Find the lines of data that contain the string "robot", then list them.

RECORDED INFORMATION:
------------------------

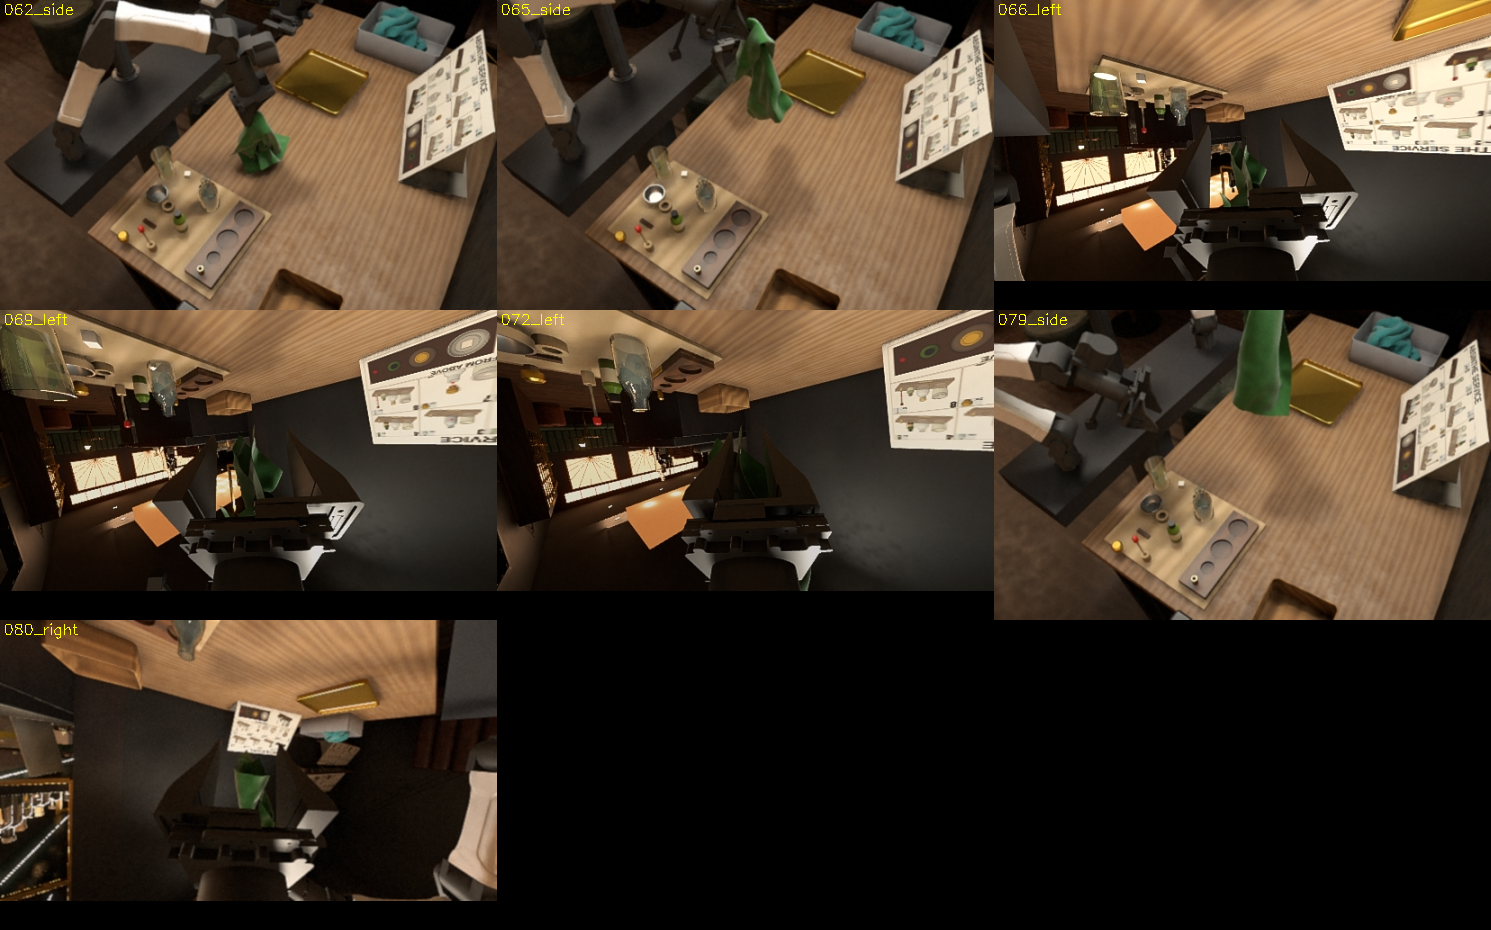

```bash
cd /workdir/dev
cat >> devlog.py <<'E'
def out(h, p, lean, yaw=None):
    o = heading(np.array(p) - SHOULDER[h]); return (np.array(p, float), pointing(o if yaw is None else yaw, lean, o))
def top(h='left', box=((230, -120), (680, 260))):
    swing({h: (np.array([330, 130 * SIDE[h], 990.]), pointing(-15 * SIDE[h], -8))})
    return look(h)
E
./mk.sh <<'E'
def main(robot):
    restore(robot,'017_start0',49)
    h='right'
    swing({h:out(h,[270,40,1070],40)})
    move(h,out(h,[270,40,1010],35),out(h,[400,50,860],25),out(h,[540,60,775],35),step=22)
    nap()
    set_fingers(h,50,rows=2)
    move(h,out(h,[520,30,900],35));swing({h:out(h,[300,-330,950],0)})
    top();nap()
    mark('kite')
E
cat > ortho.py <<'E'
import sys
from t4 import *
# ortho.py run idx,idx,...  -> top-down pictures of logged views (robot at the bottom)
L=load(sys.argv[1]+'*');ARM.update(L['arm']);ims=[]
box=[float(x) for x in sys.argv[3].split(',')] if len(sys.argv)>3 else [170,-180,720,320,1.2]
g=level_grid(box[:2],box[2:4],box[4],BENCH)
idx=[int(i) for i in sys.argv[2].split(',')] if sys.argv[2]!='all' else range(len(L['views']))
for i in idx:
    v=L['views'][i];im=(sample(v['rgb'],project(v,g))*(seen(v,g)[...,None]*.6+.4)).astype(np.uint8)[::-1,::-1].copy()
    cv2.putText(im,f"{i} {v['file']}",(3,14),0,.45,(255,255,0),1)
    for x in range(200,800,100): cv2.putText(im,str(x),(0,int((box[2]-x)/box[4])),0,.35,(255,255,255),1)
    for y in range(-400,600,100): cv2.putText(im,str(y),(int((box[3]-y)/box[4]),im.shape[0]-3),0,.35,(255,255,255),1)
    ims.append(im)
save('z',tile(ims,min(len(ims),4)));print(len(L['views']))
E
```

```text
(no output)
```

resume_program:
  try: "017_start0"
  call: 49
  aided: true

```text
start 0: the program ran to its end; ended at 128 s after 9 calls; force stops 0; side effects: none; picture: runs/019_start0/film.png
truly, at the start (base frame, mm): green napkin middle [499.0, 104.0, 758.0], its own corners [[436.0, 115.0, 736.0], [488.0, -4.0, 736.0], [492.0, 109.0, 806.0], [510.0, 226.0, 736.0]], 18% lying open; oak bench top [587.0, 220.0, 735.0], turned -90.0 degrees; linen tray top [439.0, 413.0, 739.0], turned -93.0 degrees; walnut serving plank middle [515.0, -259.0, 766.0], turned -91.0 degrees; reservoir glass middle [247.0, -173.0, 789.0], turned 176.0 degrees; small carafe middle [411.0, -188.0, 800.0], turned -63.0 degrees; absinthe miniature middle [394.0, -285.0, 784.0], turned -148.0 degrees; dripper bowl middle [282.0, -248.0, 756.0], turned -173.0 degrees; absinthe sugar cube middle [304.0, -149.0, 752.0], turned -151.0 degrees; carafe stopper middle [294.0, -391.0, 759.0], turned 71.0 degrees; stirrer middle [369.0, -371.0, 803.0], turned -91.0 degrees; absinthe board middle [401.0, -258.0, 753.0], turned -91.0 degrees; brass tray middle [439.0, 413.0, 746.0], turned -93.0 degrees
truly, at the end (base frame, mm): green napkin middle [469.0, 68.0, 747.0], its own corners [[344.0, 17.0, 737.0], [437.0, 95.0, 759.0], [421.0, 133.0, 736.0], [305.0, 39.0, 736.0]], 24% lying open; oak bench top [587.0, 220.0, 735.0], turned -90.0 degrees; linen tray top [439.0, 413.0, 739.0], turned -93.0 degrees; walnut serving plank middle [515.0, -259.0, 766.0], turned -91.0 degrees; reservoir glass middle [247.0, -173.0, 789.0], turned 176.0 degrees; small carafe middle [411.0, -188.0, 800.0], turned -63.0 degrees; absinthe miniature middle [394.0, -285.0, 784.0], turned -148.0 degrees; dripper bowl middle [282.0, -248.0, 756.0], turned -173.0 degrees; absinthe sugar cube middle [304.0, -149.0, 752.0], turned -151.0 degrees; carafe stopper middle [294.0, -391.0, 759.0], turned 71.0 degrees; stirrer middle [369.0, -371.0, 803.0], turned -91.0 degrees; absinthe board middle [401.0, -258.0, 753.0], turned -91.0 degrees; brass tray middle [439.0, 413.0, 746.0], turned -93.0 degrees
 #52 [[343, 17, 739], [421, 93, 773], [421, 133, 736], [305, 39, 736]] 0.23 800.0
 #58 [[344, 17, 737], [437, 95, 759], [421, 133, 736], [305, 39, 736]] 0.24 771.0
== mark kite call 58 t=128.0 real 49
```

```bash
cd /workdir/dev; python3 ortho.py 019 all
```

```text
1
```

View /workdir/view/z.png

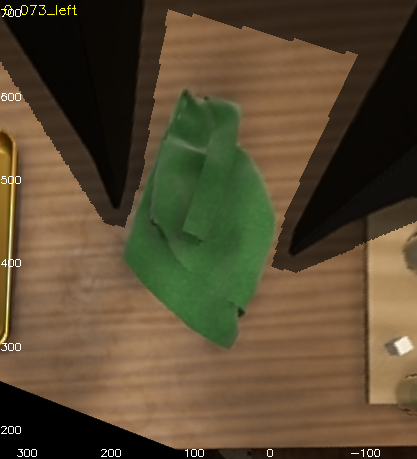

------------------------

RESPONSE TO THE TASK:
def main(robot):
    restore(robot,'017_start0',49)
# ortho.py run idx,idx,...  -> top-down pictures of logged views (robot at the bottom)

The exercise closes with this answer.